Hey guys I am struggling in Liner Algebra I have the followi

Hey guys I am struggling in Liner Algebra.

I have the following question

define h: R³ -> R³ by h (a b c ) = (a+c 0 b-a) // the vectors are 3-tall vectors

what is the basis of the range of h and the rank ?

what is the basis of the nullspace of h and the nullity ?

any explnation would be appreciated

Thanks a lot

Solution

If T is a linear transformation from an m-dimension vector space X to an n-dimensional vector space Y, and x₁, x₂, x₃, ..., x_m , a basis for X and y₁, y₂, y₃, ..., y_n be a basis for Y. The image of X, T(X), is called the range of T. The kernel (also known as null space ) of a linear map L : R³ R³, is the set of all elements ( a, b, c) of R³ for which L(v) = 0, where 0 denotes the zero vector in R³ .

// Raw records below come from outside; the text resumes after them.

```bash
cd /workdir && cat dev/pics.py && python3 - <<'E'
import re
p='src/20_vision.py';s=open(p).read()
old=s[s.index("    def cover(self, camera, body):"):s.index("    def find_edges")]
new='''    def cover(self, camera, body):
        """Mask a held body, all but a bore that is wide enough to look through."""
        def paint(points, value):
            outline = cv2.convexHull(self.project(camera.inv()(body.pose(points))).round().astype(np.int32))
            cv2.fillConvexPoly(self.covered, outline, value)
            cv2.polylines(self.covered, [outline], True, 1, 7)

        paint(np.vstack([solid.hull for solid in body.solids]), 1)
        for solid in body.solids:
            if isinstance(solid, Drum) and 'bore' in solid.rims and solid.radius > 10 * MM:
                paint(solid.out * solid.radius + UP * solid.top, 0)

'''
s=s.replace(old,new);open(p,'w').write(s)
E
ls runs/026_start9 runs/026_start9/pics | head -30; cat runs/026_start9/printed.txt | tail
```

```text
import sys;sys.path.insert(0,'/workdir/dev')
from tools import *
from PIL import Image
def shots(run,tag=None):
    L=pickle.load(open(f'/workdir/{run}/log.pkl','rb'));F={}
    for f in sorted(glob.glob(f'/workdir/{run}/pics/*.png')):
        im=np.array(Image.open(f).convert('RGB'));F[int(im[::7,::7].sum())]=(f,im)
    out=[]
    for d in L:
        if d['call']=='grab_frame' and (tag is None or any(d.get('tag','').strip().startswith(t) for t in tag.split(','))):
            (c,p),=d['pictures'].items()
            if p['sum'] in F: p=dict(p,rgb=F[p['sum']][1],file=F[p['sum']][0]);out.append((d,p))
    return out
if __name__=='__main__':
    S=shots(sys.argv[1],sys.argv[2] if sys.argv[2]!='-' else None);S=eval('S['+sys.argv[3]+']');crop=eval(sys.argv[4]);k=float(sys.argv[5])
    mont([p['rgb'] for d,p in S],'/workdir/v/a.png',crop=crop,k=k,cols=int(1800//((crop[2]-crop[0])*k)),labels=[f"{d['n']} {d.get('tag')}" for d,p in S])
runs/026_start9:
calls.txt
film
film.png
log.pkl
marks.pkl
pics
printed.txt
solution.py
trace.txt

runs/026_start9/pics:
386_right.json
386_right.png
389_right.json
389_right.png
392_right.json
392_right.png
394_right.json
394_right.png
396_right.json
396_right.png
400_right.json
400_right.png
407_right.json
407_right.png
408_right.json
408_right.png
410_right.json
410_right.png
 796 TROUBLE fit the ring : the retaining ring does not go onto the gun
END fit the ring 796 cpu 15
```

The range of h is the set { h(e₁ ), h(e₂ ), h( e₃ )}. Now h(e₁ ) = h ( 1, 0, 0)^T = ( 1, 0, -1)^T , h (e₂ ) = h ( 0, 1, 0)^T = ( 0, 0, 1)^T , h(e₃ ) = h ( 0, 0, 1)^T = ( 1,0 0,)^T . Now, these 3 vectors are not linearly independent as ( 1, 0, -1)^T = ( 1,0 0,)^T - ( 0, 0, 1)^T . Therefore, a basis for the image of h is the set { ( 1,0 0,)^T , ( 0, 0, 1)^T }. The rank oh h is the number of linearly independent columns in the basis of the range, which is 2,

The null space of h is the set of all vectors ( a, b, c)^T such that h (a, b, c)^T = 0.Now, h ( a, b, c)^T = a + c , 0, b –a)^T so that h (a, b, c)^T = 0 means a + c = 0 and b – a = 0 which implies that a = b = - c. If c = t, then ( a , b, c)^T = t ( 1 , 1, -1)^T . Thus, the null space of h = span { ( 1, 1, -1)^T }. The basis of the null space of h is the set { ( 1, 1, -1)^T } . The nullity of h is the dimension of null space of h which is1.